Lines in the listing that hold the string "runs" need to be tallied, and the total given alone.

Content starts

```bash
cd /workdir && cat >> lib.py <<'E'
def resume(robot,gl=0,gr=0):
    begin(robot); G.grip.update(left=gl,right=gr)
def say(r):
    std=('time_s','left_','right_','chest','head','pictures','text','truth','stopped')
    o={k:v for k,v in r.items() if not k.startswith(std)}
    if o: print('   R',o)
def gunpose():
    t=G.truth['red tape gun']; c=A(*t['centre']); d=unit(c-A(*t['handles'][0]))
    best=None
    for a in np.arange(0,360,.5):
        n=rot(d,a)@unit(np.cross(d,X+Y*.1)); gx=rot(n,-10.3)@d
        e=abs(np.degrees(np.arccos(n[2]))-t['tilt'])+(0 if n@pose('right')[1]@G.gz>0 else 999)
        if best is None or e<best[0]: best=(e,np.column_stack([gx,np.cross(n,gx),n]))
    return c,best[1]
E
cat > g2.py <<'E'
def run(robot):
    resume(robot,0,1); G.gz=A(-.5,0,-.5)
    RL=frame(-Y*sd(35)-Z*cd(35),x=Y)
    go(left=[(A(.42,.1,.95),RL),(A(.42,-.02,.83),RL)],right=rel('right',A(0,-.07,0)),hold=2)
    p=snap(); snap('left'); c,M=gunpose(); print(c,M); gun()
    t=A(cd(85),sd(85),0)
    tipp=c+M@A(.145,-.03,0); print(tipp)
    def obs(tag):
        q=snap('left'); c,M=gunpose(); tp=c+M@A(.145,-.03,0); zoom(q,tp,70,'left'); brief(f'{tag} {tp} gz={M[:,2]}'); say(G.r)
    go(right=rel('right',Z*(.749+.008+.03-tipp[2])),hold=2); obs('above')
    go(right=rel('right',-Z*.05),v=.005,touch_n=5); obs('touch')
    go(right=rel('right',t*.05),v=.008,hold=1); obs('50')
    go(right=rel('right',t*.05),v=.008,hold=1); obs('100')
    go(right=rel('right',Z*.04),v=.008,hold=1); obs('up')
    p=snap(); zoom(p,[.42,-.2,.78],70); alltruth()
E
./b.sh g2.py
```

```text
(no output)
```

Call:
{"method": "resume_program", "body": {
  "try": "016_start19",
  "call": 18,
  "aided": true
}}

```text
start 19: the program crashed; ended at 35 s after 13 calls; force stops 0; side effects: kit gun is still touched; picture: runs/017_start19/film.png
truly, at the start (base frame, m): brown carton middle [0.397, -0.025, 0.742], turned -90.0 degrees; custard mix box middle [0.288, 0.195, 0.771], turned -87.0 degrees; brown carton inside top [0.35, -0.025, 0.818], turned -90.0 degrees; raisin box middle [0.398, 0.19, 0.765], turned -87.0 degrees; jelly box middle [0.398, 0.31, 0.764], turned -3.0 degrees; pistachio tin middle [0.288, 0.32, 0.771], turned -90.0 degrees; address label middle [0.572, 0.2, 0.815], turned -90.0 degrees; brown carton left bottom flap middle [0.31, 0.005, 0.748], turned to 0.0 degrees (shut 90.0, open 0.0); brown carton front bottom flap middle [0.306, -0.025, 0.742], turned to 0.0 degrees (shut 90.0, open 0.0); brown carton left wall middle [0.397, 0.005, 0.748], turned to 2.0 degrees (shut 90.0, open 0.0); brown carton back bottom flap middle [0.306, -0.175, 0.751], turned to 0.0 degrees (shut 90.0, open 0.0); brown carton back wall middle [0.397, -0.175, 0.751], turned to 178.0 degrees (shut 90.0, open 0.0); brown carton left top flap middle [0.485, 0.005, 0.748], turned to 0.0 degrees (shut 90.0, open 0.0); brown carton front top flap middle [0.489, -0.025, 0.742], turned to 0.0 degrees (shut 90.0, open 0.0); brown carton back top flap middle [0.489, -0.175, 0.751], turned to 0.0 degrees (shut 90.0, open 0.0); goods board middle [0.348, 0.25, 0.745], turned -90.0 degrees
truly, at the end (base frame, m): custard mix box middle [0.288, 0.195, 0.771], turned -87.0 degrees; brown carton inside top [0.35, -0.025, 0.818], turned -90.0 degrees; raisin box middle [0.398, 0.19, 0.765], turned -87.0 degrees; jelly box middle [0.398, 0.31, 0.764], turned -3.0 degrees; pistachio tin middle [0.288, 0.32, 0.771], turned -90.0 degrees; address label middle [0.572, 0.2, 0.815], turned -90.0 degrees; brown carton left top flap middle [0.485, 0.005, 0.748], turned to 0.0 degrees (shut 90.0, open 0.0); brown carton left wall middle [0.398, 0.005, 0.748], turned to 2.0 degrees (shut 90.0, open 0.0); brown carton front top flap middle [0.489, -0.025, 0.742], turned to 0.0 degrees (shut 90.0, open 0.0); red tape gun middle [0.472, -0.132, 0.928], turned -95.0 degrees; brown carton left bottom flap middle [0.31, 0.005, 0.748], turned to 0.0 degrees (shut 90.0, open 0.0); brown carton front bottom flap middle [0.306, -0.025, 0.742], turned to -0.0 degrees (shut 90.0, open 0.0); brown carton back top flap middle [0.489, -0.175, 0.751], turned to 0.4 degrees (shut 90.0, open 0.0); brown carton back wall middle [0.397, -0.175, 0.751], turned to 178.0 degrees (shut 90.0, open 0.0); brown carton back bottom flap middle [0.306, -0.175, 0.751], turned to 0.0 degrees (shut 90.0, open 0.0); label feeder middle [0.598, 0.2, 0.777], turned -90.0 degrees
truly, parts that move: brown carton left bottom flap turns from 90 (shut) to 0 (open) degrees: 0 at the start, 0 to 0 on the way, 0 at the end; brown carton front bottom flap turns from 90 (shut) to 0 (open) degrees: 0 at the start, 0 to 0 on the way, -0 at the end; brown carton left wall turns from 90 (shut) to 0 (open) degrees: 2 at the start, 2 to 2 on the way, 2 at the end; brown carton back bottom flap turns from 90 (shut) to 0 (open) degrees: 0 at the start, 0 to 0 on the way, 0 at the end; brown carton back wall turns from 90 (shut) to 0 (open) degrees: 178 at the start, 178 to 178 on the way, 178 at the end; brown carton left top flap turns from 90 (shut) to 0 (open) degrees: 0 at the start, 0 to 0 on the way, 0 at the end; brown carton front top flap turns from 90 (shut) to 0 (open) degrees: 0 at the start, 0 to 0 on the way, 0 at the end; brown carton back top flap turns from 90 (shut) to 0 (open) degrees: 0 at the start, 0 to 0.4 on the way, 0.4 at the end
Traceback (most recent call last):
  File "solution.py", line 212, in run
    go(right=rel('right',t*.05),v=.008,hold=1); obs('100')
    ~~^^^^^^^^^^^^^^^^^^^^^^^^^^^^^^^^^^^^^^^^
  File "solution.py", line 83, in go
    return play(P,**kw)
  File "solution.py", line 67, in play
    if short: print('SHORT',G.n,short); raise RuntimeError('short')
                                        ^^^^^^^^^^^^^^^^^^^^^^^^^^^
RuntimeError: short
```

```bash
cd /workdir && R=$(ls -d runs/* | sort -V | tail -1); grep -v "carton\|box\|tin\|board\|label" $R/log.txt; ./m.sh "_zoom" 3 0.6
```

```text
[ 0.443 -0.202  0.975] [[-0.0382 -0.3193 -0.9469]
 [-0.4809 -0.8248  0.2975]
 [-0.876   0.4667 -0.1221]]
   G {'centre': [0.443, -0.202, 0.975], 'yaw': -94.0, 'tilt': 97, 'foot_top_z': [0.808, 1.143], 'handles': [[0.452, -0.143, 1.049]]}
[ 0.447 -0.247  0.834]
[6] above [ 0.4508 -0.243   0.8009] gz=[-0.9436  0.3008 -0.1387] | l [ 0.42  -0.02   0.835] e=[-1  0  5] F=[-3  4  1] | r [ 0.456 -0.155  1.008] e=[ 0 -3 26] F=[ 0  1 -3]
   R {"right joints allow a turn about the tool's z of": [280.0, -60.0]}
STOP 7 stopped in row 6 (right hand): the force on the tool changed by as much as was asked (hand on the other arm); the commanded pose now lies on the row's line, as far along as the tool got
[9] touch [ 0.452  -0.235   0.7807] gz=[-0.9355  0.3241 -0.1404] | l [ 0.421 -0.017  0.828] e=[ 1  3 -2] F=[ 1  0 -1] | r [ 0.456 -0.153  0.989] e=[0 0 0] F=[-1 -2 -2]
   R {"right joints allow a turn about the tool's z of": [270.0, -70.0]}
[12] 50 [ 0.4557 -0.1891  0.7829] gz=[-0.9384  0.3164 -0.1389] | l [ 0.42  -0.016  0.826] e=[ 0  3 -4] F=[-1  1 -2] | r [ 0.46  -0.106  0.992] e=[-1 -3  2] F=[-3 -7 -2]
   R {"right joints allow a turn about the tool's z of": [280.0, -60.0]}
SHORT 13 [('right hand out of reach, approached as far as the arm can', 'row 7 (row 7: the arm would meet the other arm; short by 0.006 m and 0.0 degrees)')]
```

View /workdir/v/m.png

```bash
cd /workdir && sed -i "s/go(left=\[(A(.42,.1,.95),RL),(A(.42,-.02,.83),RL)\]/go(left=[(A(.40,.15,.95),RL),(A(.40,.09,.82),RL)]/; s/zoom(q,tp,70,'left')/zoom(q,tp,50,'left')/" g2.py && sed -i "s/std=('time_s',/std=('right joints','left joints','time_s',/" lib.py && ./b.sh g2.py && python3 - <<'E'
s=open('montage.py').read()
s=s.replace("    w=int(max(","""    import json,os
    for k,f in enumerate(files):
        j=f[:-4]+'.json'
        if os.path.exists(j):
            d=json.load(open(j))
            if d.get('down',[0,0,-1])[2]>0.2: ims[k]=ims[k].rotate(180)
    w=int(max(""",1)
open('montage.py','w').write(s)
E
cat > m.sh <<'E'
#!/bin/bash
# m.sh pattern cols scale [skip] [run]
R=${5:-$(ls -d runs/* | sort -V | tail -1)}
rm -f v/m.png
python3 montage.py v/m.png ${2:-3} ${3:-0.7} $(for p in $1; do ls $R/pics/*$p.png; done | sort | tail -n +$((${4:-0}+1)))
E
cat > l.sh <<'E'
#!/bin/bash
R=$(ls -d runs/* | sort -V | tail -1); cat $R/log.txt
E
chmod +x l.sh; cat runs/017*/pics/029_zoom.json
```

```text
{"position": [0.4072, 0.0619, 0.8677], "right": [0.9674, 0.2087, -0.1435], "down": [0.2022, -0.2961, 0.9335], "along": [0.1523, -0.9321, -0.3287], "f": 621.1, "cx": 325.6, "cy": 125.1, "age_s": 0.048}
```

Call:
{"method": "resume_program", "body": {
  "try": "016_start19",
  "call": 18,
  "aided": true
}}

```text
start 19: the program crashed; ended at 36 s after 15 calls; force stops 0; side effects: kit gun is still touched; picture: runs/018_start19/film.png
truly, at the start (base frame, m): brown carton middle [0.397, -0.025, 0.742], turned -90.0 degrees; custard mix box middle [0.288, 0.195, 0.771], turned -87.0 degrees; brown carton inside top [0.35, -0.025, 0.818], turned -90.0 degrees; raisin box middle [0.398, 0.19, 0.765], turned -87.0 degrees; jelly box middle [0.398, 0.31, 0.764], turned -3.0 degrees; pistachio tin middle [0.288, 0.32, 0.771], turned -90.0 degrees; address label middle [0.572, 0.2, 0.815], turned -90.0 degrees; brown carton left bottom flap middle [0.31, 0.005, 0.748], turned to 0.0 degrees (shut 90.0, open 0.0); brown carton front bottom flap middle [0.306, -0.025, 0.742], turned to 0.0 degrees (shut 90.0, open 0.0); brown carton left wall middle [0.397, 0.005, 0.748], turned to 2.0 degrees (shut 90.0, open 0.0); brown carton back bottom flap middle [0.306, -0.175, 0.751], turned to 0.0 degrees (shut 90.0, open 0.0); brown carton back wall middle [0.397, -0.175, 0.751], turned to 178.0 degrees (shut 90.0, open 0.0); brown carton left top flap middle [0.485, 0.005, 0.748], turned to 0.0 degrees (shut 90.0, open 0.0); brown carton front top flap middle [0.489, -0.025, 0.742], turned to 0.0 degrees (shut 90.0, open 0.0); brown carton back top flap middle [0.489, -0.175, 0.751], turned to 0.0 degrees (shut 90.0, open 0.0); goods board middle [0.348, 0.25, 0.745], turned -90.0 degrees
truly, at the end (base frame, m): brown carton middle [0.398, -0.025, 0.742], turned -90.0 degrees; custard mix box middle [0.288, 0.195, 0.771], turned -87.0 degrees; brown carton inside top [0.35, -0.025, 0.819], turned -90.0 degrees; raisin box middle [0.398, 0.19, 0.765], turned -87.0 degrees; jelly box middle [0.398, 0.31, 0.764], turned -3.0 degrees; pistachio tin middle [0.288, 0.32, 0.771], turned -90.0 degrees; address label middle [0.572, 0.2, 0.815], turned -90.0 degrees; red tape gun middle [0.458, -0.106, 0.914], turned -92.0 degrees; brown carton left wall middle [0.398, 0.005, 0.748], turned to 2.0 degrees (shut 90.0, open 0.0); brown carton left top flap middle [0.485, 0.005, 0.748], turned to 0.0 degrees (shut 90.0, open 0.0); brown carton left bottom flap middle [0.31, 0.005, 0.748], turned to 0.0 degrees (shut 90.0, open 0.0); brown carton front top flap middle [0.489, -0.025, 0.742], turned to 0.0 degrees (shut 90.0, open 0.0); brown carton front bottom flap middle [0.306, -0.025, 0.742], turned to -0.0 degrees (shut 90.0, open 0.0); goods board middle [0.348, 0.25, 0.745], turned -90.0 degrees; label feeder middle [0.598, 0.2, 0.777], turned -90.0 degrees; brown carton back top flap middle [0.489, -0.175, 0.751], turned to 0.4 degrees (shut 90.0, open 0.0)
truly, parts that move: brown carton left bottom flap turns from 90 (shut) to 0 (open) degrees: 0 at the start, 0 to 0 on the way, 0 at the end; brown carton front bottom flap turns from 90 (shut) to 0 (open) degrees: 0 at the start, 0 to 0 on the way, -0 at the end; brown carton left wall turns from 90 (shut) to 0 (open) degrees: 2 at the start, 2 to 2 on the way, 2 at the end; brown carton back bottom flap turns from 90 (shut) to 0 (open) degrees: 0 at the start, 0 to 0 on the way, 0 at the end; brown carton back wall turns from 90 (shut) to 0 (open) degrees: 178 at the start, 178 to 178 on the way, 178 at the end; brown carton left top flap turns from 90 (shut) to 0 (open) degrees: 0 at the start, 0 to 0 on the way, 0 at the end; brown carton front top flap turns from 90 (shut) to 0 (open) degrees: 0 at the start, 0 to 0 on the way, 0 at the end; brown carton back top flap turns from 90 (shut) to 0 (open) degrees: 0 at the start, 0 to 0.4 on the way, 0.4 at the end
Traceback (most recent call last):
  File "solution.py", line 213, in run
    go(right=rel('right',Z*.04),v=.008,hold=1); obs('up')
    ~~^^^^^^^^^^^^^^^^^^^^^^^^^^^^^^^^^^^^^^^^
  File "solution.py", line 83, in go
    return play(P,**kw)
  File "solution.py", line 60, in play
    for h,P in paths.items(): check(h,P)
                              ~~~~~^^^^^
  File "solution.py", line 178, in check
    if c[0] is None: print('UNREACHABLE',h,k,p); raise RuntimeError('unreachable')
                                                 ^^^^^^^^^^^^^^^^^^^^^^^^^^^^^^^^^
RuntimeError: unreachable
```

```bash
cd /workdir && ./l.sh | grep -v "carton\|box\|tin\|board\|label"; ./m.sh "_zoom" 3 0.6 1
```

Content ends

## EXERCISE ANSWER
6